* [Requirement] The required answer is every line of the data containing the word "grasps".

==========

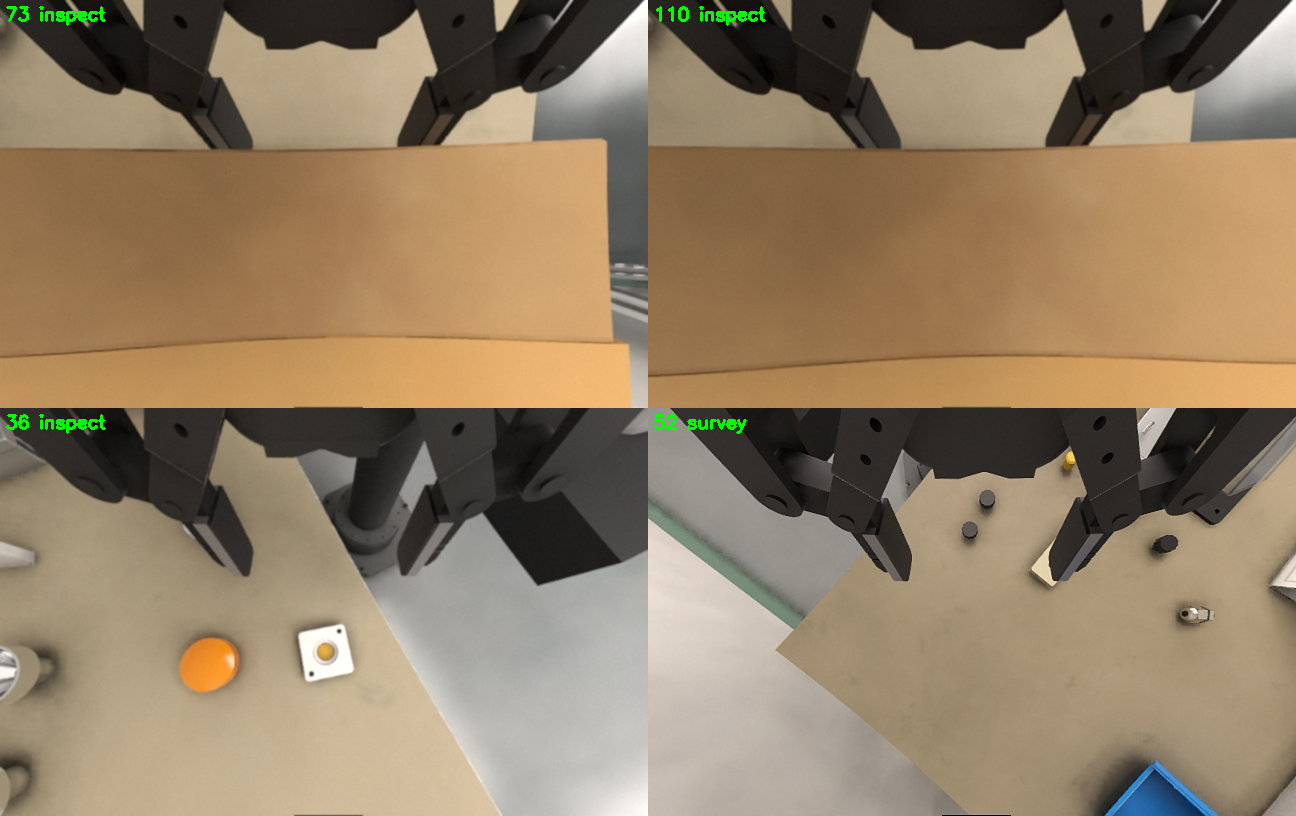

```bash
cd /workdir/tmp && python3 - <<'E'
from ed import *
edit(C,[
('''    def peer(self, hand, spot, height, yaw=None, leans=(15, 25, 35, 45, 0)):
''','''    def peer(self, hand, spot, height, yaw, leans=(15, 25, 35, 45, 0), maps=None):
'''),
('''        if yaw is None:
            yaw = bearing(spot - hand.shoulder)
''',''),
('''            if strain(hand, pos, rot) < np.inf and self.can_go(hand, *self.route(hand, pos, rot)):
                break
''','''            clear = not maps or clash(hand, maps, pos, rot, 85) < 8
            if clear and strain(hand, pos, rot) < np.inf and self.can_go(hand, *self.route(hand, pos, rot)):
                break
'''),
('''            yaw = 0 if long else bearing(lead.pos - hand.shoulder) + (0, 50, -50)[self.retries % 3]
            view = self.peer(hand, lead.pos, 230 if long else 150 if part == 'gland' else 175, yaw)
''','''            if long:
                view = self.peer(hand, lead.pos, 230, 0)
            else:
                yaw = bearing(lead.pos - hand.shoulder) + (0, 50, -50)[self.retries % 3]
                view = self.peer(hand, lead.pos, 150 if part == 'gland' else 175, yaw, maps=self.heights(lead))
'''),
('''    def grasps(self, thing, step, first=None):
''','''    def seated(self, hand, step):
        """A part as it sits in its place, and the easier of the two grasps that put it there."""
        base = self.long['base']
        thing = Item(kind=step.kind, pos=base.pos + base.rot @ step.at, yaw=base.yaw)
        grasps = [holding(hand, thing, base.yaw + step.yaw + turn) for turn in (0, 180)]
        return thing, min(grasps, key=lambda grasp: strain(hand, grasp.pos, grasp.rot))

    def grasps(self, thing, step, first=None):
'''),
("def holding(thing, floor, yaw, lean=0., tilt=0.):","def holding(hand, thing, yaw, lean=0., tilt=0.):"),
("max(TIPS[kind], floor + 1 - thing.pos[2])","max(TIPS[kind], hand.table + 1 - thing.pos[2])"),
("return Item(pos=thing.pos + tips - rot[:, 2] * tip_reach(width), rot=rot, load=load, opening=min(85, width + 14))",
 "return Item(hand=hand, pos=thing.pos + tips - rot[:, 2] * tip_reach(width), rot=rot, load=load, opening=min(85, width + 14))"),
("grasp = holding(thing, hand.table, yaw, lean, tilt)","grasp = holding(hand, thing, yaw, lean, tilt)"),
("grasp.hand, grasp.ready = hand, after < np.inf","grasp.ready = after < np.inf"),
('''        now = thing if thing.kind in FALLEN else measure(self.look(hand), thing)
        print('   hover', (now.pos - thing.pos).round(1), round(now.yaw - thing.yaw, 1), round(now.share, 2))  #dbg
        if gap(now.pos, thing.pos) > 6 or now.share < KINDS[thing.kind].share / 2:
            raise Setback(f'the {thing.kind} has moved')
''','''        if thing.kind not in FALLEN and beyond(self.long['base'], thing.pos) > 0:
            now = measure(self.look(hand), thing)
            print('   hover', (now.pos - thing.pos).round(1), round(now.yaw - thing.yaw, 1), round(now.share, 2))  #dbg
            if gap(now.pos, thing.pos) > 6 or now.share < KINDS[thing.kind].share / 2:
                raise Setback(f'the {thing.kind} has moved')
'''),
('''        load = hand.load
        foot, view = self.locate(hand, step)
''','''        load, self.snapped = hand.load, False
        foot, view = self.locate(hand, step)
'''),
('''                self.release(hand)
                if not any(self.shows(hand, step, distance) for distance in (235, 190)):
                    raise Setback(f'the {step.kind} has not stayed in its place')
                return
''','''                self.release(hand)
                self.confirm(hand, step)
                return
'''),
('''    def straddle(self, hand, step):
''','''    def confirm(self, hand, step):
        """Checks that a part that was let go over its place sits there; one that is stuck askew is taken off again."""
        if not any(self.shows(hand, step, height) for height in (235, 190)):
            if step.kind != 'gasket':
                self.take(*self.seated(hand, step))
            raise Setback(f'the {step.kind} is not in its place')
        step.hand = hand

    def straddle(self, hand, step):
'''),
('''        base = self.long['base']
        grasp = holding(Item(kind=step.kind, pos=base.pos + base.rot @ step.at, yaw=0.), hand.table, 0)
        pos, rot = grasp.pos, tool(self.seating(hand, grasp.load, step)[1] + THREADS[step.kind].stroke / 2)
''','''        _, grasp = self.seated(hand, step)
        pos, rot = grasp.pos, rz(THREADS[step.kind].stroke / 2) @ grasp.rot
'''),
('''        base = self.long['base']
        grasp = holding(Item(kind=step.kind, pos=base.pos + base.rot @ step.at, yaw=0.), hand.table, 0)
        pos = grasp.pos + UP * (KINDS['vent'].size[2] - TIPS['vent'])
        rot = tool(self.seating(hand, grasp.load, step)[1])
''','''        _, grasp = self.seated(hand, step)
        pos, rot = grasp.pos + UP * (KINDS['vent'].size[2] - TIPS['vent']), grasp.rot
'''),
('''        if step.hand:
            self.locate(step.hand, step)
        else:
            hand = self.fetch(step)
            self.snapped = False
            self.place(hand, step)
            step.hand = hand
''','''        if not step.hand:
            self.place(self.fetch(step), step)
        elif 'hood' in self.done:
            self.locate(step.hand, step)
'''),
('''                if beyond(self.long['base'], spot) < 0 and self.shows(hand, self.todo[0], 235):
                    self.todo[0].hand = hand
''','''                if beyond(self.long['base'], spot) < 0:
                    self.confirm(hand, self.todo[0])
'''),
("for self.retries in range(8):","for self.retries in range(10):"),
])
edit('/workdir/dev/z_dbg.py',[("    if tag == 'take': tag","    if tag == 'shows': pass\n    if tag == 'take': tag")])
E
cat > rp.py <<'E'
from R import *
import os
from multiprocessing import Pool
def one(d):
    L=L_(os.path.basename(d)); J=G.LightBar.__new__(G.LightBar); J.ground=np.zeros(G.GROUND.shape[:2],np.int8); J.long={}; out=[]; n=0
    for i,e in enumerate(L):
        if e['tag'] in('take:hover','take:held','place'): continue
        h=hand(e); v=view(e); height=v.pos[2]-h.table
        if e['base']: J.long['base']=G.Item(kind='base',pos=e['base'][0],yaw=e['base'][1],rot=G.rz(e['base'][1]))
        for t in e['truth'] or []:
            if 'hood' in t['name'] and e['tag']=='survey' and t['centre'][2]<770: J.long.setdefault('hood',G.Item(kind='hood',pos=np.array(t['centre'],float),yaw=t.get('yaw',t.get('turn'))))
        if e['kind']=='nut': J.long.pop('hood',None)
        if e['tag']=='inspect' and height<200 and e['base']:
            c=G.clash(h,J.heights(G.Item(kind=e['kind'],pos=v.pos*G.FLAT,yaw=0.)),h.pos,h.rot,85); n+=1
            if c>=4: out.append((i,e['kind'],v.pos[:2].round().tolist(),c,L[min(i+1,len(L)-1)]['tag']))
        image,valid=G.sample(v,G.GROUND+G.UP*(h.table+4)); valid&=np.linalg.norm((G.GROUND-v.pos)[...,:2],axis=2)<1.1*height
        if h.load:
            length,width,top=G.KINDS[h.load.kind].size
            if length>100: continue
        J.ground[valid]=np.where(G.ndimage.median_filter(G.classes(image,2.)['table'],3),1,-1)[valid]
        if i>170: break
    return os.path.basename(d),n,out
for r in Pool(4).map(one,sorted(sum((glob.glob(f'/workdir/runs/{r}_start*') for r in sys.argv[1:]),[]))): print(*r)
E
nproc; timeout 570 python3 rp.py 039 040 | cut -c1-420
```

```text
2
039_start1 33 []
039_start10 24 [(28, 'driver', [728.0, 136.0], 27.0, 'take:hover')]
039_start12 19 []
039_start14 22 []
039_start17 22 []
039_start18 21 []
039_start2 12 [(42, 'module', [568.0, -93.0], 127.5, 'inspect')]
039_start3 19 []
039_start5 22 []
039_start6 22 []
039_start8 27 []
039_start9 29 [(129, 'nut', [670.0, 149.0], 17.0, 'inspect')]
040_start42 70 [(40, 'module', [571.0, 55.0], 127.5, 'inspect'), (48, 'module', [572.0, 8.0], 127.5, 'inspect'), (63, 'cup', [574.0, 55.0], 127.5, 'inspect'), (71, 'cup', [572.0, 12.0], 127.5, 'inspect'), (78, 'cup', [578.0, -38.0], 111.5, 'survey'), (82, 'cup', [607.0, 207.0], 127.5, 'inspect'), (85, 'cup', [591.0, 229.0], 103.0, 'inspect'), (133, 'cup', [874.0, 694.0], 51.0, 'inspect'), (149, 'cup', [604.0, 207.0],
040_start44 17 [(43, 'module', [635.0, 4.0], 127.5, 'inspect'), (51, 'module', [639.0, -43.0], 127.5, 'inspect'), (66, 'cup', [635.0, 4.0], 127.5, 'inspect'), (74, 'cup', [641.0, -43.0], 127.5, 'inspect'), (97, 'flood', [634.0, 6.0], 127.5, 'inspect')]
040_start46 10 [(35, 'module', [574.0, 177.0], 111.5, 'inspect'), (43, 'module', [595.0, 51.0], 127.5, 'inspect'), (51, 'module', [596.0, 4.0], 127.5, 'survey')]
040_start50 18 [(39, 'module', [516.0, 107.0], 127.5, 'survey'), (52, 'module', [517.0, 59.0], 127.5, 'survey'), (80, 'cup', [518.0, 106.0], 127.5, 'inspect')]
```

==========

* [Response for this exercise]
('''    def grasps(self, thing, step, first=None):
        """A part as it sits in its place, and the easier of the two grasps that put it there."""
        grasps = [holding(hand, thing, base.yaw + step.yaw + turn) for turn in (0, 180)]
        return thing, min(grasps, key=lambda grasp: strain(hand, grasp.pos, grasp.rot))
    def grasps(self, thing, step, first=None):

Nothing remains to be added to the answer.